Women Out of a Job, Not Opting Out

1-15-08, 9:46 am



As Susan Faludi detailed in Backlash, the 1980s conservative revolt against the feminist movement quickly permeated popular culture—the movies we watched, the ads we were fed—reinforcing the sorry stereotypes the women’s movement sought so hard to diffuse.

Those stereotypes—and outright misogyny—still persist, and the traditional media often is too eager to perpetuate them. One such theme recently has revolved around the “opt-ing out” trend, in which highly educated women in their thirties are said to be leaving high-profile jobs in law, business and medicine to take care of children and parents.

New evidence from scholar Heather Boushey published in the journal Feminist Economics suggests opting-out is bunk. According to the Center for Economic and Policy Research (CEPR): Boushey shows that the number of women leaving jobs to take care of children has decreased dramatically over the past two decades. She points to changes in the labor market, not children, as a cause for somewhat lower rates of women in the workplace more recently.

Boushey did not find any evidence of an increase in opting out. In contrast, she finds that especially for women with a high school or college degree and for single mothers, “the estimated marginal effect of having children at home has decreased sharply over the past two decades.”

“The U.S.’s 2001 recession was exceptionally hard on women workers,” writes Boushey. “They lost more jobs than they had in prior recessions, even though they lost fewer jobs than men overall.” Boushey suggests that “the opting-out story” may be simply due to the lower employment rates for workers overall since 2000.
It’s a lot more comfortable for the chattering class to think that warm thoughts of domesticity, rather the nation’s ragged economy, are driving working women out of their jobs. Putting women back in the home helps lawmakers and the media ignore these facts:

* Only the addition of women in the workplace has maintained the nation’s standard of living that 50 years ago was fueled by only one wage earner per family. * Women continue to be compensated far less than men: In 2006, median weekly earnings for full-time working women dipped to 80.8 percent of men’s earnings, down from a record 81.0 percent the previous year, according to U.S. Bureau of Labor Statistics data. * The wage gap isn’t all economic. As the Ledbetter case before the Supreme Court showed last year, gender discrimination has a lot to do with this gap in pay.

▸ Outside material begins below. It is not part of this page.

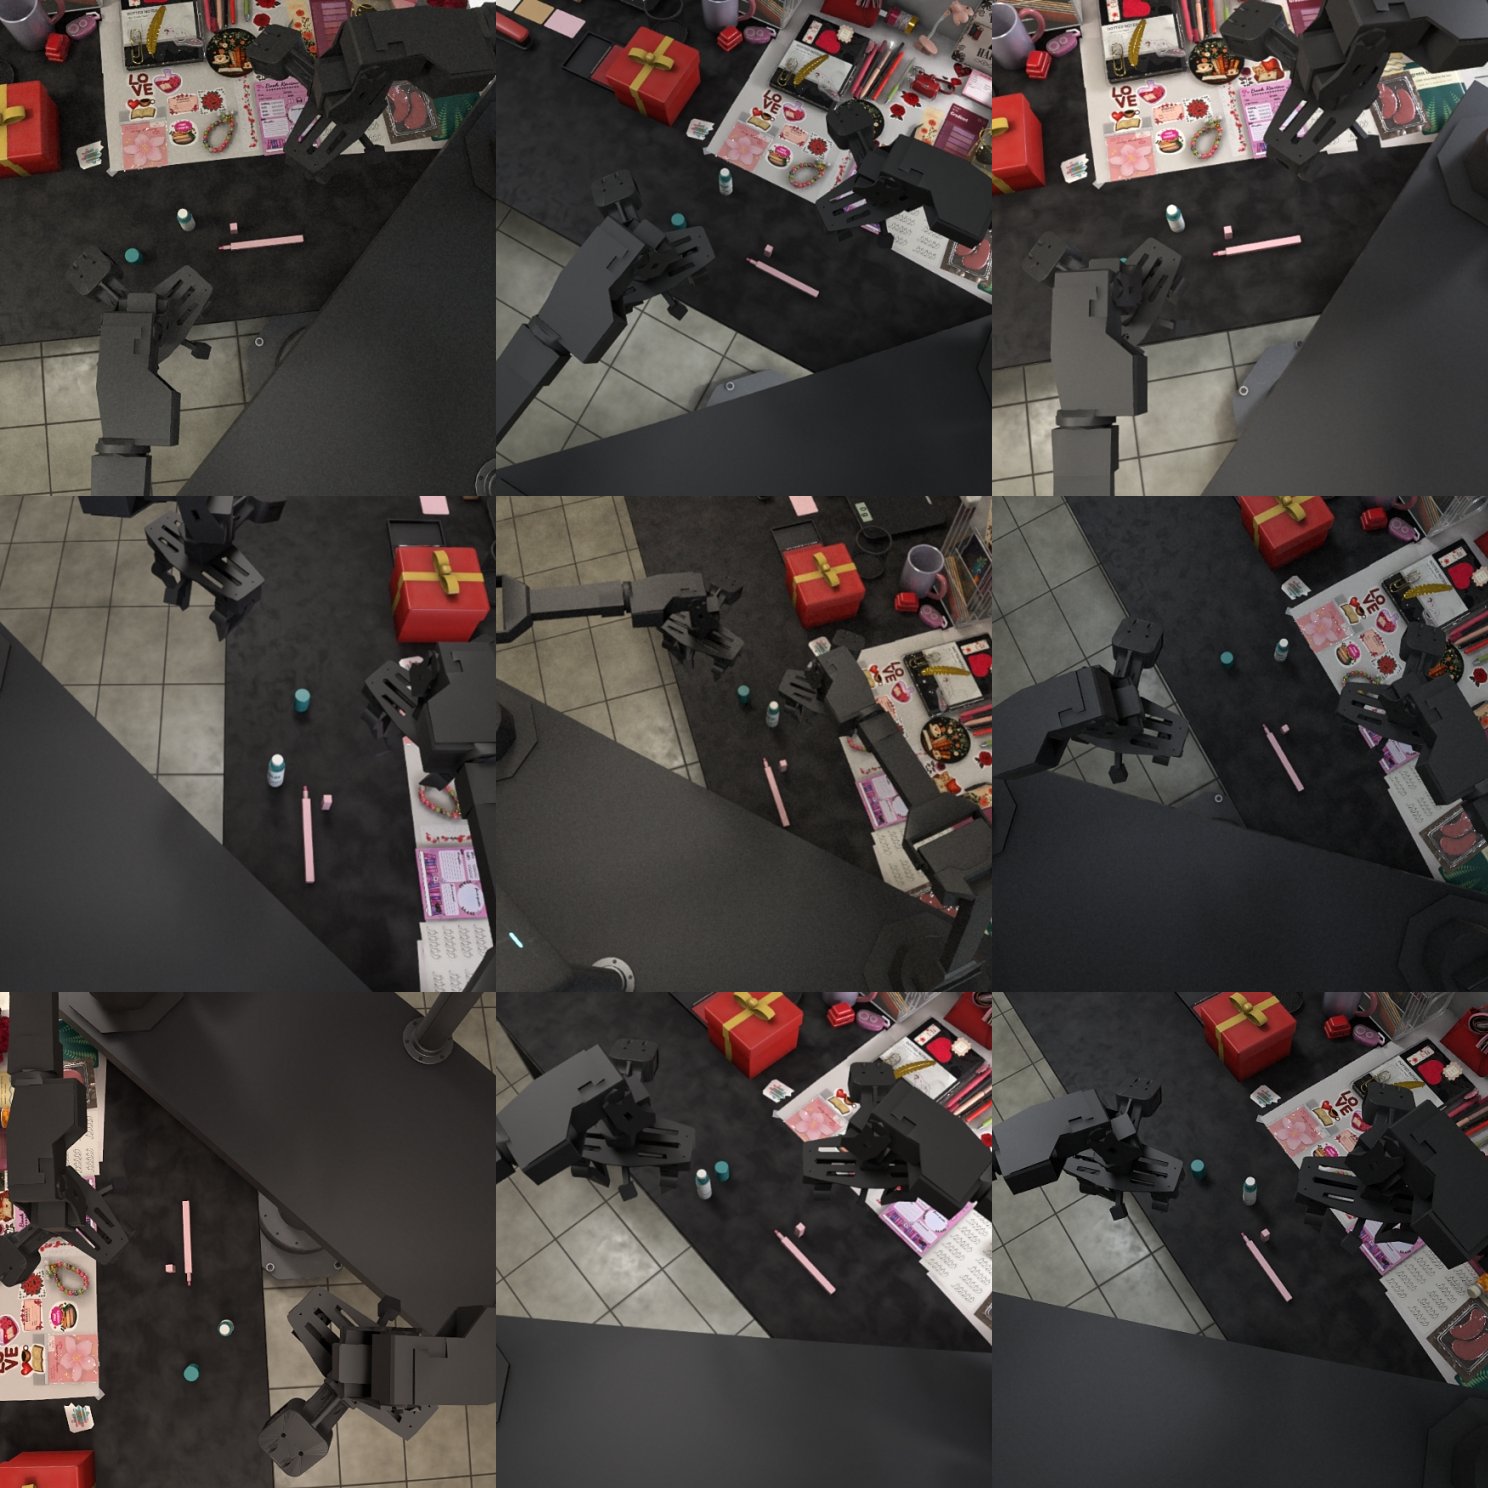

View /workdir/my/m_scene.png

Lilly Ledbetter worked for two decades at a Goodyear tire plant in Alabama, where she was paid less than men doing the same work as she was. But she didn’t find out how much less until years into her career and so could not file a pay-discrimination lawsuit until 1998. A jury awarded her $3.8 million, but last year, the U.S. Supreme Court ruled against Ledbetter and tossed out the pay-discrimination verdict, saying she had waited too long to file suit. In her dissenting opinion, Justice Ruth Bader Ginsburg noted court testimony pointing to how the supervisor who denied Ledbetter a pay raise was “openly biased against women.” Further, Ginsberg wrote: And two women who had previously worked as managers at the plant told the jury they had been subject to pervasive discrimination and were paid less than their male counterparts. One was paid less than the men she supervised….Ledbetter herself testified about the discriminatory animus conveyed to her by plant officials. Toward the end of her career, for instance, the plant manager told Ledbetter that the “plant did not need women, that [women] didn’t help it, [and] caused problems.”

Because why? They should be back at home, where they can’t cause any trouble. And just in case women have forgotten how to be domestic, a Texas college is offering a degree in “Homemaking” that teaches “how to be a proper housewife.” The Southwestern Baptist Theological Seminary is offering degrees in homemaking, a course of study that is only available to women. Studies feature cooking, cleaning, and teach a woman how to “submit herself to her husband.”

At least one presidential candidate agrees. Former Arkansas Gov. Mike Huckabee (R) has endorsed the Southern Baptist Convention stance that women should “graciously submit” to their husbands.